One thing I did - don't know if it will work for you - started listening to Air One radio - it's all over the country. It has uplifting music, and nobody puts you down - one DJ is recovering addict, another has Asperger's -all have issues. When my mind is full of negative self-hating, self-defeating talk, I listen to it all day. Contemporary Christian music. If you are a believer, you won't feel so alone.
No motivation is another problem I have had - very bad lately. Never want to do much around house - did not until knew company coming (rare thing). I am getting better - see psychiatrist tomorrow about new meds? Do you think you may have some depression? Lack of motivation is part of it.
Do you have any interests? Did you ever? I never was good at crafts, but do them sometimes. Some people do scrapbooking, others beading. I love to sing during the day, and singing helps body and mind.
Is your home isolated? Or are there some neighbor ladies you could meet? Do you like little kids?
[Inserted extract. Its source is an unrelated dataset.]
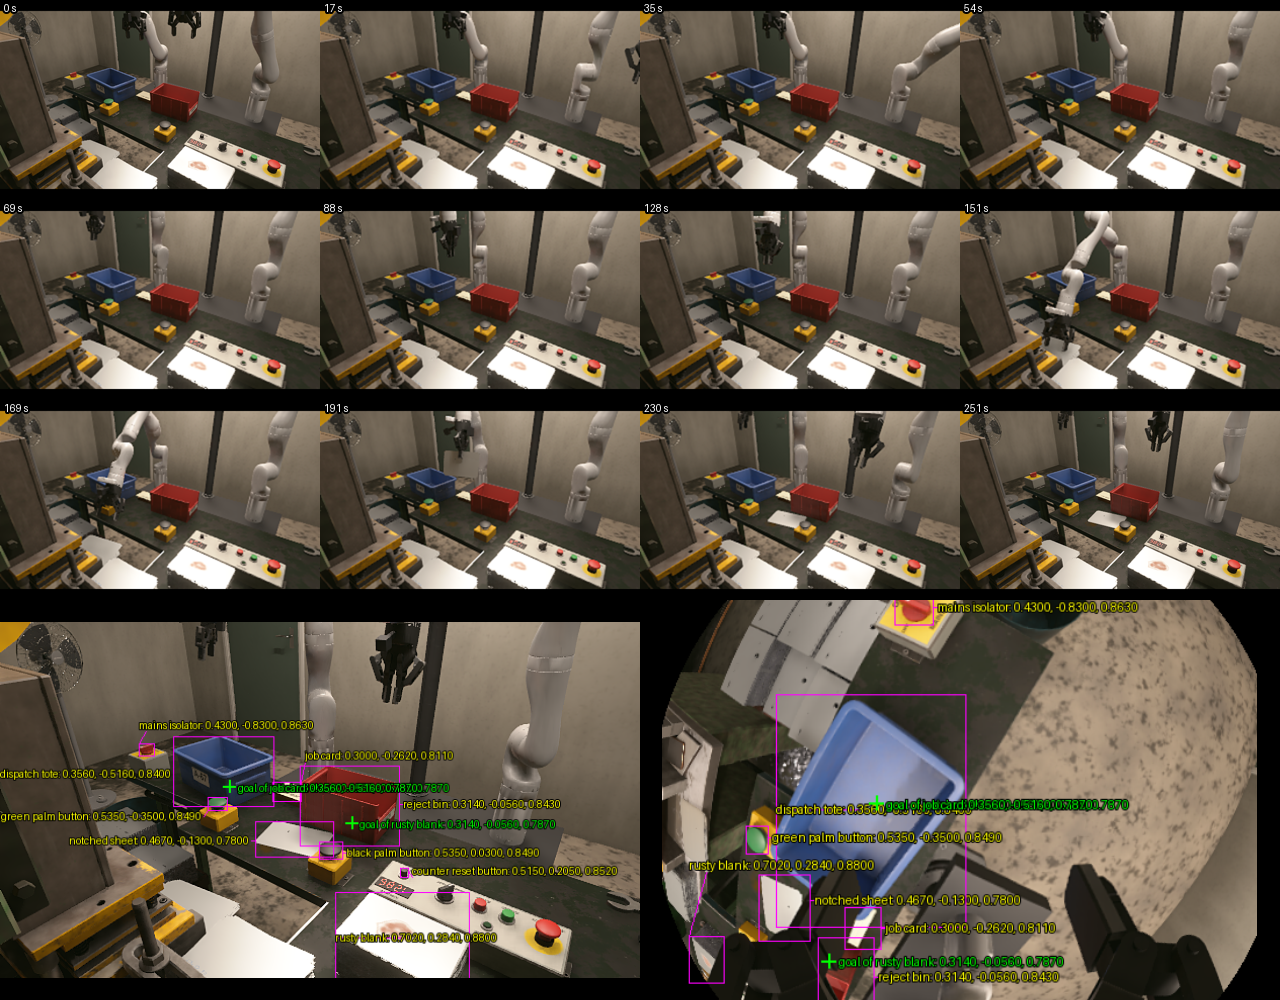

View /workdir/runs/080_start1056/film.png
Some of them would really like a babysitter at times.
If I watch TV or internet shows, I choose positive ones. Same with reading. I have exercise CD's, and use them when I'm able.
Think about things you have enjoyed, any time in your life. I always wanted to travel, but haven't much. I watch HGTV shows, and love the ones about moving overseas and finding homes. I can dream, cant I? I am a terrible home decorator. I'll bet you could do better.
Hope I have given you some hope, maybe some ideas. Interacting with people on this site is still interacting. If you visit chat rooms, you can find some people to relate to.
Apprehension is part of your fear. As you do small things that help, you will feel less fearful.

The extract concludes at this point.